Définir la gauche et se dire de gauche, c’est également conscientiser et assumer qu’il existe bel et bien des paradigmes politiques antagonistes ou des antagonismes politiques irréconciliables. Loin du fantasme du chaos, du désordre, de la peur de l’anarchie (sur ce mot permettons nous un énième rappel étymologique : l’anarchie, étant bien l’absence de chef, d’autorité, de gouvernement et non le chaos), la gauche serait bel et bien une politique de lutte, de fracture, de rupture, une rupture au désordre capitaliste dans lequel nous vivons d’ores et déjà et plus que jamais. Cette rupture, c’est bien entendu sur le fond comme sur la forme une révolution, autrement dit avec plus de simplicité et de lucidité, une guerre civile puisqu’il s’agit pour un camp comme pour l’autre, de survivre ou disparaître, eux ou nous.

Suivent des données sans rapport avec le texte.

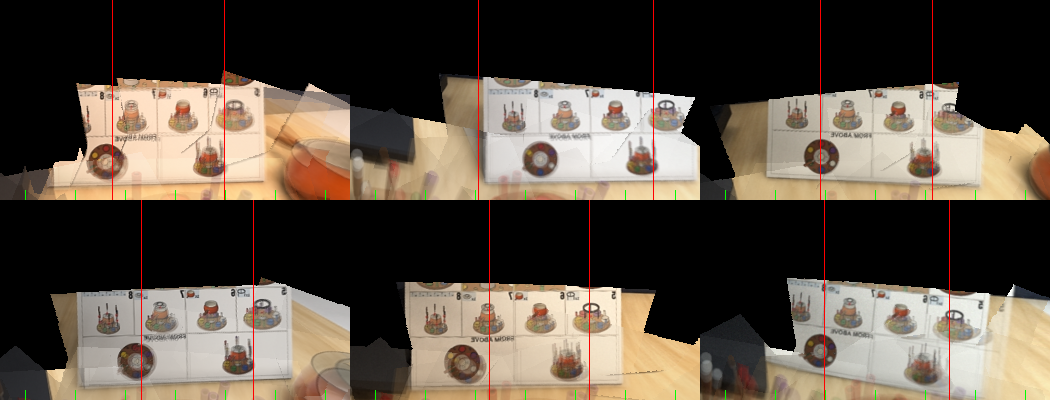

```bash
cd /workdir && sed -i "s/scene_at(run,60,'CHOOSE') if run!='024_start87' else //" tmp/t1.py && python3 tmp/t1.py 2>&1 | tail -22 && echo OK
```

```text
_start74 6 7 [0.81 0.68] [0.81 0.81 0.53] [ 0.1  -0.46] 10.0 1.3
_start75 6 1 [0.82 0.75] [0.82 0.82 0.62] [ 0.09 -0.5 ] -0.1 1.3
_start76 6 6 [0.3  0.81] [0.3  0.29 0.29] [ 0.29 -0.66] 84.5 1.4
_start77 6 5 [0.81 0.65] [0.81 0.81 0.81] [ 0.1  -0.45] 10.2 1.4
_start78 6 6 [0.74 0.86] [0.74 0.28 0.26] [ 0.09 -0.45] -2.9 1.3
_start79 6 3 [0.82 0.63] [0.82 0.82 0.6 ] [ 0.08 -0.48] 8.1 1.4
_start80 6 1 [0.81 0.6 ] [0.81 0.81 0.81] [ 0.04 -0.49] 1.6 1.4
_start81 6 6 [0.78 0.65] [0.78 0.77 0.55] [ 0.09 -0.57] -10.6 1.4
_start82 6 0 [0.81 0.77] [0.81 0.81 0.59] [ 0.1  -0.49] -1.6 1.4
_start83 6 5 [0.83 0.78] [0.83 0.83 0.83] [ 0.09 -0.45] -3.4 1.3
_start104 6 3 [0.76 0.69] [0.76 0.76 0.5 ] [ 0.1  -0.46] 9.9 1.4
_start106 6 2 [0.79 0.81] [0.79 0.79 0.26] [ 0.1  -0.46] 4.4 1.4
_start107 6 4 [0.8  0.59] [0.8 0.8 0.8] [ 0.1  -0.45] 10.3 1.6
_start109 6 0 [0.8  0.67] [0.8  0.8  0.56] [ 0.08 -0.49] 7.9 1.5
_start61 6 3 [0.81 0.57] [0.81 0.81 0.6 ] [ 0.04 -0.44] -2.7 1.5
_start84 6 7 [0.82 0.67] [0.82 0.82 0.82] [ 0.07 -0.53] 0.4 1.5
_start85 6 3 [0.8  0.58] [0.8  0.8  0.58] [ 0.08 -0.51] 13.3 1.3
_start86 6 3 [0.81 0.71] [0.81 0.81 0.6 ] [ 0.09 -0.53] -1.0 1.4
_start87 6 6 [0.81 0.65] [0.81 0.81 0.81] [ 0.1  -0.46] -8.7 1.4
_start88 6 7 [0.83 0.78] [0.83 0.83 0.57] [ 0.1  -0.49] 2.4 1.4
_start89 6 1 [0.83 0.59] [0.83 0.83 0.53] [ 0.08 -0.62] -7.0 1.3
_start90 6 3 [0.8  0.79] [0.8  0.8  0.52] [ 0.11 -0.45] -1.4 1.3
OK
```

Depuis maintes années, la gauche n’arrive pas ou plus à se positionner en rupture. Sombre réalité donnée à voir que cette gauche dite institutionnelle, incarnée par les partis traditionnels (le parti socialiste figurant en tête de gondole de ceux-ci) mais aussi par certains syndicats réformistes, cogestionnaires, conservateurs (CFDT, CFTC, SNALC, CFE CGC et autres pour ne nommer que les principaux), qui fondamentalement apocalyptique, ne propose en effet que la retenue de la fin mais pas cette transformation sociale, cette rupture, cette révolution attendue d’elle.
Constater notre impuissance politique c’est logiquement parler pouvoir politique, pouvoir d’État, pouvoir de l’argent, pouvoir du peuple. Le pouvoir d’État est de fait territorialisé, l’État étant donc limité à un territoire et parfois plus ou moins articulé à une nation, à l’inverse du pouvoir de l’argent qui tend d’ailleurs ainsi par nature à échapper au politique.

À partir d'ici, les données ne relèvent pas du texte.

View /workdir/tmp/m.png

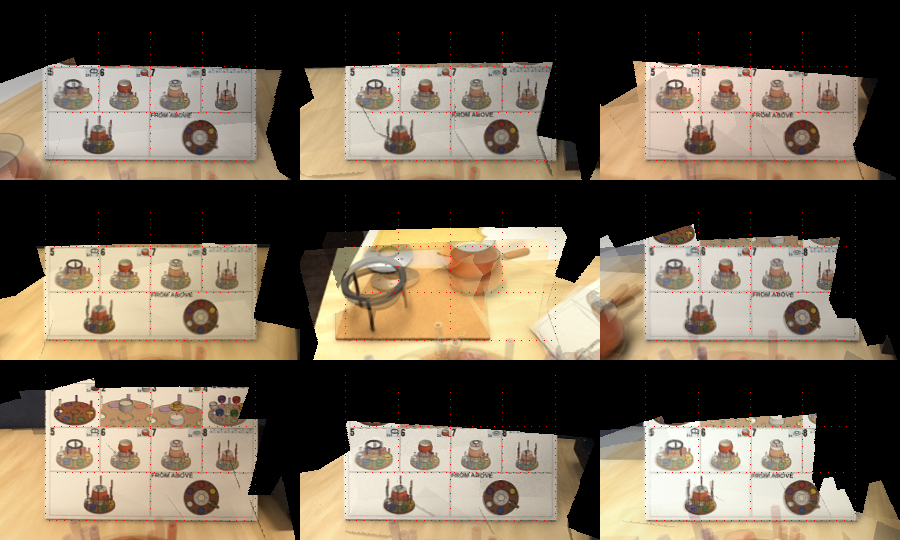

Sur la répartition et la gestion de ces pouvoirs, évidemment les avis divergent, même à gauche, selon notre placement sur l’échiquier politique. Les un.es (nous pouvons le constater dans l’histoire), ont penché ou penchent encore pour une volonté d’accroissement des pouvoirs de la république, de l’état afin de supplanter ou tout du moins de venir subordonner le pouvoir de l’argent, de la finance à celui ou celle-ci.
Socialiser le capital ?
D’autres voulaient et veulent encore, socialiser le capital. La critique principale qui leur est souvent faite se fonde dans une expérience certes tragique et édifiante mais forcément insuffisante puisque quasi systématiquement envisagée sous le paradigme stalinien, parfois plus largement sous l’angle de certaines dictatures socialo-communistes. Cela dit, ces moments révolutionnaires et ces régimes nous posent a minima la question suivante : comment sortir du despotisme capitaliste sans tomber dans un despotisme d’état ? Des expériences comme celle de l’URSS, du Venezuela ou du Chili ont en effet montré comment un état socialiste et/ou communiste militaire et/ou policier verse logiquement et inévitablement dans l’autoritarisme et/ou le totalitarisme, que ce totalitarisme soit bureaucratique, policier ou militaire ou tout cela à la fois. Ainsi, de la même manière que les démocraties parlementaires capitalistes réagissent aux tentatives de limitations de leur croissance économique (la croissance économique étant une constante imposée) par des visées hégémoniques, une terreur impérialiste s’exerçant sur les peuples étrangers, l’expansion étant érigée en but final, les dictatures socialo-communistes réagissent elles sur leur propre territoire national et donc sur leur propre peuple par un terrorisme d’État dont la police et/ou l’armée sont les instruments. Terrorisme d’État versus terrorisme capitaliste.
Penser les institutions
Nous le voyons, sortir du système despotique capitaliste pose un problème d’échelle. Ce système est en effet une puissance macroscopique dont l’objectif est de soumettre l’entièreté de la société, qui n’est pas sans rappeler dans ses fonctionnements comme dans ses objectifs la puissance ecclésiale d’autrefois. L’État étant la seule autre puissance macroscopique, la question de l’échelle de la lutte se pose ici, mais jouer la puissance de l’État contre la puissance du capital, est-ce une bonne idée et surtout est-ce la seule alternative ?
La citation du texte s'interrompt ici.